Coïncidence, une ex-championne du monde était de passage à Toulouse, venue rendre visite au BOXING TOULOUSE BAGATELLE,  afin d’effectuer un stage de perfectionnement et d’initiation à la boxe anglaise sur ce quartier.
C’était bien avec une boxeuse en la personne de Myriam Lamare que FIDGY et NAJIA , nos deux jeunes reporters, avaient rendez-vous. Son nom, même pour les novices, restera gravé à jamais dans l’histoire de la boxe française comme Jeannie Longo en Cyclisme, ou Marie-Jo PEREC en athlétisme. Elle restera l’emblème de la boxe féminine en France et même au-delà de nos frontières, puisqu’elle fut la première femme sacrée championne du monde professionnelle reconnue par la WBA. La garde haute et les poings serrés, FIDGY et NAJIA étaient toutes deux prêtes à affronter cette icône du sport français…

Média pitchounes : Qu’est-ce qui peut motiver une fille à faire de la boxe, et comment es-tu venue à ce sport ?

Myriam Lamarre : Je pense que c’est le parcours de vie que l’on peut avoir, en essayant pleins de sports, en essayant pleins d’expériences, on finit par s’intéresser qu’à un seul sport . Notre corps et notre esprit s’attachent davantage à un sport plus qu’un autre. Moi je viens de l’athlétisme et de la natation, quand j’ai découvert la boxe pieds-poings puis ensuite la boxe anglaise, j’ai de suite sue que ce serait celui-là mon sport. Physiquement et spirituellement parlant, c’est ce qui se rapprochait le plus de moi.

Média pitchounes : La boxe était-elle vraiment une bouée de secours pour toi ?

Myriam Lamarre : Certainement pour d’autres, cela peut l’être, mais pour moi, non. Depuis toute petite, depuis que j’ai foulé les bassins de piscine, j’ai toujours su que je serais une grande championne. Dans quel sport ?  je ne le savais pas, je pensais que ce serait en natation, ensuite j’ai essayé l’athlétisme, où je me suis donnée à fond, mais ce n’était pas encore ça. Quand j’ai croisé le chemin d’un entraîneur de boxe, j’ai su que ce serait mon sport. La boxe pour moi est un sport curatif, mais également thérapeutique, mais une bouée de secours, non.
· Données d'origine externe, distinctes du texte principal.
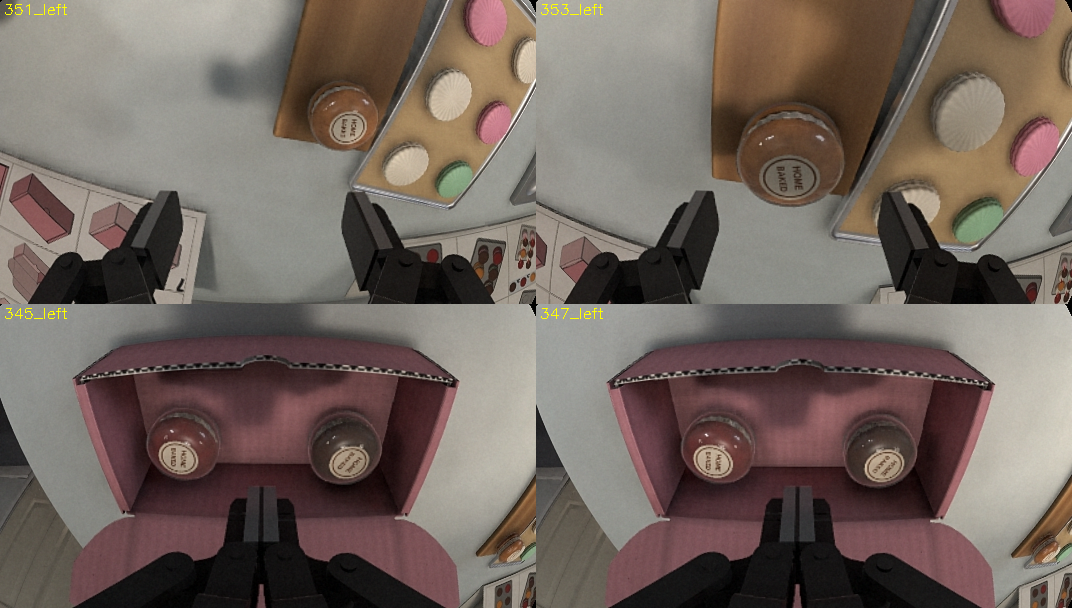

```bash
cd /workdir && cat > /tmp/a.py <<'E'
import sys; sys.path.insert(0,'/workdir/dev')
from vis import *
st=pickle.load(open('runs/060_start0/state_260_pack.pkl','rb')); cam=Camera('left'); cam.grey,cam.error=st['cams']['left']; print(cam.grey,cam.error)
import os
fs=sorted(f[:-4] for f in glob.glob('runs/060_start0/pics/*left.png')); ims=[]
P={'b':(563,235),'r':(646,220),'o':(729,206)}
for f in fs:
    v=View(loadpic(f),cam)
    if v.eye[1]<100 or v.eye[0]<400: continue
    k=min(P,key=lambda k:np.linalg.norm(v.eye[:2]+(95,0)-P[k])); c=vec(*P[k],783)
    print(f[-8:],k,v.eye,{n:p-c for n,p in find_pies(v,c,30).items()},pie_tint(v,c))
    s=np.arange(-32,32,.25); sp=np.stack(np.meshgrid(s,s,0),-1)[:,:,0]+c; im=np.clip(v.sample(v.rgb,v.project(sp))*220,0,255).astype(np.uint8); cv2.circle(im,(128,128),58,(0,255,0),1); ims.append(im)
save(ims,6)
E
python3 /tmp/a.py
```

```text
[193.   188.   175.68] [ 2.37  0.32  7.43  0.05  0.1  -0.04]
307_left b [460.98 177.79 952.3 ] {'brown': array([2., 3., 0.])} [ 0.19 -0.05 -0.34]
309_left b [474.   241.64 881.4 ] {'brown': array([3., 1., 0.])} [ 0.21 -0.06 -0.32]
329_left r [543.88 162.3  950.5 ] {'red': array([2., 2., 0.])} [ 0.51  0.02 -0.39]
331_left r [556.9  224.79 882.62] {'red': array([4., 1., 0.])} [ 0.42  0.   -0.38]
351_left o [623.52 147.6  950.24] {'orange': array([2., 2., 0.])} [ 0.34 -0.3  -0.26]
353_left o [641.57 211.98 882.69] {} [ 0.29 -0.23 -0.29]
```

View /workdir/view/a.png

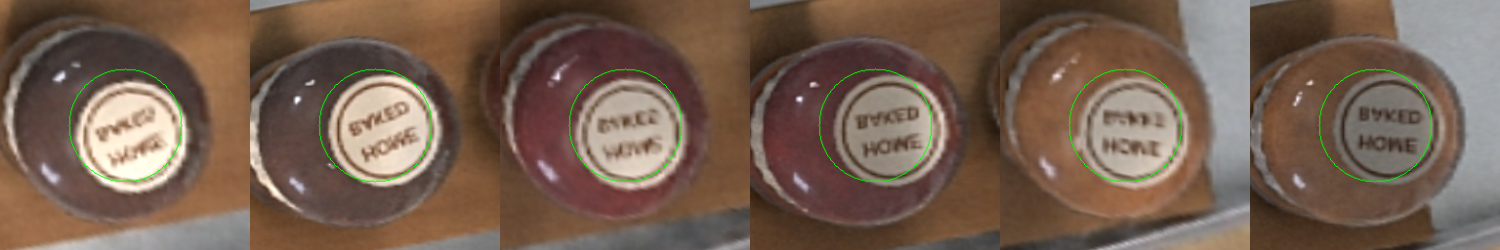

Média pitchounes : Il y a-t’il, un avant et un après « Million dollar baby » dans l’essor de la boxe féminine en France ?

Myriam Lamarre : Oui je pense, aujourd’hui, grâce à ce film, on voit les femmes qui boxent différemment. Je pense que ça va chercher même plus loin que ça, on regarde la femme différemment tout court ! C’est un très grand film, il met en scène et en évidence les rapports que peuvent avoir un homme et une femme, pas forcément des gens amoureux, mais des gens qui s’aiment d’un amour profond, qui constituent leur famille puisque ce sont deux étrangers, deux êtres perdus, abandonnés par leur famille et qui se trouvent. Un qui arrive à la fin de sa vie, grand mentor de la boxe et une qui se cherche encore et qui pense ne jamais avoir eu de famille, un film d’une beauté et d’une émotion remarquable.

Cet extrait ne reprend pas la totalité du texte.